Nomination Committee

The Nomination Committee shall consist of three members. The three largest shareholders, as registered with Euroclear Sweden AB on the last day of September the year before the meeting, shall be contacted by the company’s chairman of the board and have the right to appoint one member of the nomination committee each. After the owners have been contacted, they must within 14 days indicate whether they wish to participate in the nomination committee’s work.

If any shareholder waives their right, the next largest shareholder will be asked to appoint a member and must confirm participation within one week. If less than three shareholders have indicated they wish to participate after the company’s six largest shareholders have been contacted in this way, the nomination committee may consist of fewer members.

The chairman of the board will call the first meeting but should not be part of the nomination committee. The chairman of the board should be available to the nomination committee for any questions. In the event of significant ownership changes known to occur more than eight weeks before the annual general meeting, the composition of the nomination committee shall be amended in accordance with the principles outlined above.

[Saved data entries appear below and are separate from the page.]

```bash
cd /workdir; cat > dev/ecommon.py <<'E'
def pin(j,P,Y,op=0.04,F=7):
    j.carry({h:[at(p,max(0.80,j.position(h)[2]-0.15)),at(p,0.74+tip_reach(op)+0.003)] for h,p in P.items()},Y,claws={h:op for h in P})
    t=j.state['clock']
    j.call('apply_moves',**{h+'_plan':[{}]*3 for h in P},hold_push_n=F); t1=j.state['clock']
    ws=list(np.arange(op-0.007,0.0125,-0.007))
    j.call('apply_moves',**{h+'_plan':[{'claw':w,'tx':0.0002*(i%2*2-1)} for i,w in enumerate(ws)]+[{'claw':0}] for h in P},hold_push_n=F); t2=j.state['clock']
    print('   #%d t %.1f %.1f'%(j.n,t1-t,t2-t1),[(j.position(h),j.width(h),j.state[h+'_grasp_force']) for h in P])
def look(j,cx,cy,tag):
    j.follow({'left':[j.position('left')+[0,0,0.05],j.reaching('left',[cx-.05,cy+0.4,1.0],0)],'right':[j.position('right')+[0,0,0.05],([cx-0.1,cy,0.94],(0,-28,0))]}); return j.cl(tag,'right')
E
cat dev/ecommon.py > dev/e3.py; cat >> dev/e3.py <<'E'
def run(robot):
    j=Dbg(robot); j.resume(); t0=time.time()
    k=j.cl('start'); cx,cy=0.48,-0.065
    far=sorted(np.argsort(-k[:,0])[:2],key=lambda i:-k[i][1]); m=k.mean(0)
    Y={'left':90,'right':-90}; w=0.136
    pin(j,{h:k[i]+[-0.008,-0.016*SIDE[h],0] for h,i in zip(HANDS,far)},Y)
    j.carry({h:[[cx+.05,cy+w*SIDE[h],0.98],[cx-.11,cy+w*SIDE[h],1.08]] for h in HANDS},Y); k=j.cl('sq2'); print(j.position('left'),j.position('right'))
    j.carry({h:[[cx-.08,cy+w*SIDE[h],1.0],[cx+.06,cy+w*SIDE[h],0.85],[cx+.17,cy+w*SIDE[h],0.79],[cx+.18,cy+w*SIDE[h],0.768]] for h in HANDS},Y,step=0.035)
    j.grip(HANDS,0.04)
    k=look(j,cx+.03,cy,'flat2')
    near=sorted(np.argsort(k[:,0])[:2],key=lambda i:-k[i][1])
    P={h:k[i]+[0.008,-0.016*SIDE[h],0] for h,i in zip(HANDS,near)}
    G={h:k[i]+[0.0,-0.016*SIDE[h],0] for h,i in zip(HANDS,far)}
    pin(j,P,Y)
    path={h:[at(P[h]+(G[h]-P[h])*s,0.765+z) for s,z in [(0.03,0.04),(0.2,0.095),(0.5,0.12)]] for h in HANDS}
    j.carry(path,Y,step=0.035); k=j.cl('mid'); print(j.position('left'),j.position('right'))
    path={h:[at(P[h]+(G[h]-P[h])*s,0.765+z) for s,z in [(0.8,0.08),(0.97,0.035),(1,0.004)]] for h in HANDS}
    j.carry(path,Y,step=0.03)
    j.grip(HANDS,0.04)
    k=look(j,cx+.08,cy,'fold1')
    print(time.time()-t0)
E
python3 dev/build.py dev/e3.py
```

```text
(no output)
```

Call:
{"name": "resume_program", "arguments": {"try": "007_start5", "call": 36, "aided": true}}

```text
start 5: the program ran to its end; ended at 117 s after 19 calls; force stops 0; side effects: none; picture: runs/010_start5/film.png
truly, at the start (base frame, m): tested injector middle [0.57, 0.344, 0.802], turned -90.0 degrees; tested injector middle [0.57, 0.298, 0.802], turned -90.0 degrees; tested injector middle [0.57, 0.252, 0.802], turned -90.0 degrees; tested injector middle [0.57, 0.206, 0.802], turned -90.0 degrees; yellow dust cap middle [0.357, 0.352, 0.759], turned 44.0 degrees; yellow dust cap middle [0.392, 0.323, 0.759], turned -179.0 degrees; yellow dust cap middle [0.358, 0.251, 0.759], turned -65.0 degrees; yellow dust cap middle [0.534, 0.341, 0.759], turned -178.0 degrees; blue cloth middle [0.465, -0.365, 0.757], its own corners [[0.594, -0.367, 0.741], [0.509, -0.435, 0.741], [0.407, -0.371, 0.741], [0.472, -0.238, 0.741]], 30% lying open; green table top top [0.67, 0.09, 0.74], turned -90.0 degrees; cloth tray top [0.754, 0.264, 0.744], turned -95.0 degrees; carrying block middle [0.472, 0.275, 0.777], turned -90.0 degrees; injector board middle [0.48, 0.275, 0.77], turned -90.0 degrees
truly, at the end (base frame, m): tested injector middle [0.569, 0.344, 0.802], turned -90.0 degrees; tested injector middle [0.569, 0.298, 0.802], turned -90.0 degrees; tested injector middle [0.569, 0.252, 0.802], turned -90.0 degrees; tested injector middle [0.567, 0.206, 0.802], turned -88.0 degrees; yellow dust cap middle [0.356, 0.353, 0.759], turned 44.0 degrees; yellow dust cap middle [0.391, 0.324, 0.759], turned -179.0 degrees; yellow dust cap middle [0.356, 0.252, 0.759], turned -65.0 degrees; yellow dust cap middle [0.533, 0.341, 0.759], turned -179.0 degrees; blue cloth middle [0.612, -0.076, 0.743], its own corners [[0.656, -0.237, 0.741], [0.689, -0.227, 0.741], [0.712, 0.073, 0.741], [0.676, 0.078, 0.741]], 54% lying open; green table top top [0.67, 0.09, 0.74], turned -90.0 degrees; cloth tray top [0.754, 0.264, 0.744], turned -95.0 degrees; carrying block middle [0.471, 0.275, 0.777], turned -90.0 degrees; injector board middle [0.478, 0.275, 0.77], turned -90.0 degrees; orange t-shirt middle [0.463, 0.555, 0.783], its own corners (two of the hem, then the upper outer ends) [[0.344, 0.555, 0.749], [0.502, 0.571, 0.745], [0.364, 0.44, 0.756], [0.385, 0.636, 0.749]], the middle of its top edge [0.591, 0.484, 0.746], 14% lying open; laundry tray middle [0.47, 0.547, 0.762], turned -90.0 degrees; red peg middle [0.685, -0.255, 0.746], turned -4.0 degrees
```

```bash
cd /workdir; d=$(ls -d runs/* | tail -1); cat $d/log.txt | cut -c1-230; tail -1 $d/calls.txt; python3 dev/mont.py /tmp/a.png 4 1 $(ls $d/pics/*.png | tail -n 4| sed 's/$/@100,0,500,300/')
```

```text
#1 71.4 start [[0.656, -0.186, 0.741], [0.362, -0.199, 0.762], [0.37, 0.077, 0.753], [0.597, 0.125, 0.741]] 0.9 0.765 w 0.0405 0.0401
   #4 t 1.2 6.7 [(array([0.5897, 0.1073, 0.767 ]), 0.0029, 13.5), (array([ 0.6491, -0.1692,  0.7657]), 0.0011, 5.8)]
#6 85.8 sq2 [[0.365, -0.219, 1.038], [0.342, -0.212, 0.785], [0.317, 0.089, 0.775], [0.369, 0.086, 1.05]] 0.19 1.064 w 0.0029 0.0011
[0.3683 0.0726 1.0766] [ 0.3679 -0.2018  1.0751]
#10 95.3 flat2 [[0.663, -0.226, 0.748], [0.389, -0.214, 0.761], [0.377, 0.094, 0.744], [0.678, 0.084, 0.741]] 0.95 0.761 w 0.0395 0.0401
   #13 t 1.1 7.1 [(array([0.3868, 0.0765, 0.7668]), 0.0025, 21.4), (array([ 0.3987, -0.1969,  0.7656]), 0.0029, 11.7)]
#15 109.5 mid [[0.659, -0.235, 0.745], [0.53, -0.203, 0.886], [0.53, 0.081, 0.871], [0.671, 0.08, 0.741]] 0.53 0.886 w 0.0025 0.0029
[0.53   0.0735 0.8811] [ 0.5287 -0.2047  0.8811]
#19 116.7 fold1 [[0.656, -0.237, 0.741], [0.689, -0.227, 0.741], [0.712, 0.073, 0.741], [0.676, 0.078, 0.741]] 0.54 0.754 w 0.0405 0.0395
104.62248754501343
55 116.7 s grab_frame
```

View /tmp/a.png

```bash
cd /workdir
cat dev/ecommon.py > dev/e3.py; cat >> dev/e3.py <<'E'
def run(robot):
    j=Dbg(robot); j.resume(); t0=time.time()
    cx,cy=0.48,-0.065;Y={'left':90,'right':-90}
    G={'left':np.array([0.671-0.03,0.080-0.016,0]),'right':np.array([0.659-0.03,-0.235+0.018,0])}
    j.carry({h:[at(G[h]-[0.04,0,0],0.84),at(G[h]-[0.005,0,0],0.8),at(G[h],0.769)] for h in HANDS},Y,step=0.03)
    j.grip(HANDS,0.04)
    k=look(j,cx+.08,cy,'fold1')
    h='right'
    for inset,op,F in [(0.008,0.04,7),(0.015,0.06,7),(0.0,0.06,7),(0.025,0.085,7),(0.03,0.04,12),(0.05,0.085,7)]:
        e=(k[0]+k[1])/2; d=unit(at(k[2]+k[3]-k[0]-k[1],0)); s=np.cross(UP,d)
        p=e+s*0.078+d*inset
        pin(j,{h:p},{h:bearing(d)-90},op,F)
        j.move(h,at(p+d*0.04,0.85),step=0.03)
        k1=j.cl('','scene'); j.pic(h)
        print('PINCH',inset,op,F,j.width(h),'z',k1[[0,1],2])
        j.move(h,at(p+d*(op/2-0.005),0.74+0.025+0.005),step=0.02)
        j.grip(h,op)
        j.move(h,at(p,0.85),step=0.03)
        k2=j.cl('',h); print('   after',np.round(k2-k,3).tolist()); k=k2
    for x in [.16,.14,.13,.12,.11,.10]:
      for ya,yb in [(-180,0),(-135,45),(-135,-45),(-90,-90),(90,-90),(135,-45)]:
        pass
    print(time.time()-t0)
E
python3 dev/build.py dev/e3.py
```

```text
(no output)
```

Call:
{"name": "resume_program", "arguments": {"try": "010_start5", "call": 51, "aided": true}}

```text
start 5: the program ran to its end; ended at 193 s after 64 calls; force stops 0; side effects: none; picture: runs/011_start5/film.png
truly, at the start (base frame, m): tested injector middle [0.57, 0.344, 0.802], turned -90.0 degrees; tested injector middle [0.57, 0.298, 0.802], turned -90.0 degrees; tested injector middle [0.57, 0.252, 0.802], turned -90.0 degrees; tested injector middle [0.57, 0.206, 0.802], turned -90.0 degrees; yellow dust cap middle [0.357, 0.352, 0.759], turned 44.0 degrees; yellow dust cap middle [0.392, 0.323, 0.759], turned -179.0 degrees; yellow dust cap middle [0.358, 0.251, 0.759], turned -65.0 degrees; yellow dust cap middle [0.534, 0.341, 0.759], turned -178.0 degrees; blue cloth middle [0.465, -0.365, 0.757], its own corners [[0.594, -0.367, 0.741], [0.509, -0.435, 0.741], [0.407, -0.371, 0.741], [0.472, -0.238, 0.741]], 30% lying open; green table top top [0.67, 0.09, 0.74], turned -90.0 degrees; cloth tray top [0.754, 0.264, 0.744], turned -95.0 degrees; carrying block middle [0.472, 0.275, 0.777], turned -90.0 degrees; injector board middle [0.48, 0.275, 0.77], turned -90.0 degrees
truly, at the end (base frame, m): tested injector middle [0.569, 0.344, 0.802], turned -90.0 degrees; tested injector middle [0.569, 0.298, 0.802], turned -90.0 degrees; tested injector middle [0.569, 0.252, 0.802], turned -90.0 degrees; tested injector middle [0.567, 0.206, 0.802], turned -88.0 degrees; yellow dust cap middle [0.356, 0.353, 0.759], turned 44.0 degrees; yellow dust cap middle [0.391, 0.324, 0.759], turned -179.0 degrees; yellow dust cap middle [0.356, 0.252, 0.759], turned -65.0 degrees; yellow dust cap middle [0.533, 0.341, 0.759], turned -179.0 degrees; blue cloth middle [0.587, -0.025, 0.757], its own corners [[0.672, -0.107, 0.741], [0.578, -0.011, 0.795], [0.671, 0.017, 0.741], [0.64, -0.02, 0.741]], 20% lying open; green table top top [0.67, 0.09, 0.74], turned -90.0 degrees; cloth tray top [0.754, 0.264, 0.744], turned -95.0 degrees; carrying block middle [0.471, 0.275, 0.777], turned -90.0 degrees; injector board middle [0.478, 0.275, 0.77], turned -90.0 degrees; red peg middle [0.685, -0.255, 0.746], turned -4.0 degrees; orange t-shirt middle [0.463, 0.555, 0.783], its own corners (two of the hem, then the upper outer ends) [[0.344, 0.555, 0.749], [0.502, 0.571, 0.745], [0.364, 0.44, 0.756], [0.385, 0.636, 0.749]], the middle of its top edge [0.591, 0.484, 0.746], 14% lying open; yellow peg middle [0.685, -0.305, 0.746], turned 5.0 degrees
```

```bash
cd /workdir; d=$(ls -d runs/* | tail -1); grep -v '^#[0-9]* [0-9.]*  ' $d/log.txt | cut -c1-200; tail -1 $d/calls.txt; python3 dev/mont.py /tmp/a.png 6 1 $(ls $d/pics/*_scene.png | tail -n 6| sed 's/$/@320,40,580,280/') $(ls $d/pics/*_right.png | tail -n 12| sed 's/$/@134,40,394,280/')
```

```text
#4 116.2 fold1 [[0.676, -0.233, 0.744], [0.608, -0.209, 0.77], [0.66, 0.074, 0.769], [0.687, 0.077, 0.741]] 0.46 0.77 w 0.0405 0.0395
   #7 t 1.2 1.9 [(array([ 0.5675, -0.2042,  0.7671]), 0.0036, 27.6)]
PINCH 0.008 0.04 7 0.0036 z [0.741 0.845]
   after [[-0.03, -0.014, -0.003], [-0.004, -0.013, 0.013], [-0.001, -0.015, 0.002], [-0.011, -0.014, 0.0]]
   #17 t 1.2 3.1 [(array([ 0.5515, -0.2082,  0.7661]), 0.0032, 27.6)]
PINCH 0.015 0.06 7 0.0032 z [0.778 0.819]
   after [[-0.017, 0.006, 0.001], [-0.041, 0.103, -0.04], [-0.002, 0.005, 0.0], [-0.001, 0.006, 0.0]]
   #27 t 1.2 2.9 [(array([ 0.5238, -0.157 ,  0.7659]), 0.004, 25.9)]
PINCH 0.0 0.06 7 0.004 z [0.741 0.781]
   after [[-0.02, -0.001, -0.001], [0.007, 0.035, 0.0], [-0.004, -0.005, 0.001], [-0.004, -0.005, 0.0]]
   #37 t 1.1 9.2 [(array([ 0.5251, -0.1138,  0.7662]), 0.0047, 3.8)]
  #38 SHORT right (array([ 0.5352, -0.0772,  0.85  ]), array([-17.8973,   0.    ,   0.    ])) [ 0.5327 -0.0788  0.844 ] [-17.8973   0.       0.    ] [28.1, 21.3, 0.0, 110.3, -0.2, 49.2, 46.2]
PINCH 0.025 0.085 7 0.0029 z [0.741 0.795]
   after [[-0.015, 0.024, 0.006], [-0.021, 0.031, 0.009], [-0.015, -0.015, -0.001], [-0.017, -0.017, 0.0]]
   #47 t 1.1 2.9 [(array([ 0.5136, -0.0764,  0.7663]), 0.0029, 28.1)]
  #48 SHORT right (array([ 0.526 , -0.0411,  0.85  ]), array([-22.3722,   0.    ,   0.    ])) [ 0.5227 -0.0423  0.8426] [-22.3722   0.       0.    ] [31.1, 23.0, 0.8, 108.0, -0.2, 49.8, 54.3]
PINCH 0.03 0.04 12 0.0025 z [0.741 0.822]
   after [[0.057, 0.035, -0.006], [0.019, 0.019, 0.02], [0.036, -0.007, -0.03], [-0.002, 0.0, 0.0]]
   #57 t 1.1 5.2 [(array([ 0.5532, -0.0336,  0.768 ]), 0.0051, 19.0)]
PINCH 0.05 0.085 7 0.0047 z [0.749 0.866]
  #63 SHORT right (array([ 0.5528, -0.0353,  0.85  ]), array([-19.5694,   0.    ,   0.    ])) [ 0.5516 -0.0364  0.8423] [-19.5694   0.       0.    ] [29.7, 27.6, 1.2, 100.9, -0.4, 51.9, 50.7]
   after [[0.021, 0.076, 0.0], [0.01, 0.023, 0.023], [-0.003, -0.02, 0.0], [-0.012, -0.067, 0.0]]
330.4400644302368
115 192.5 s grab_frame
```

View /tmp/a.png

No fees shall be paid to the members of the nomination committee. However, compensation will be provided for reasonable expenses related to the assignment. No later than six weeks before the annual general meeting, the nomination committee shall submit proposals regarding: the chairman of the meeting, the chairman and other board members, potential deputy board members, fees for the chairman and other board members, the appointment of the auditor and fees for the auditor, and, if applicable, changes to this instruction and the working procedures for the nomination committee.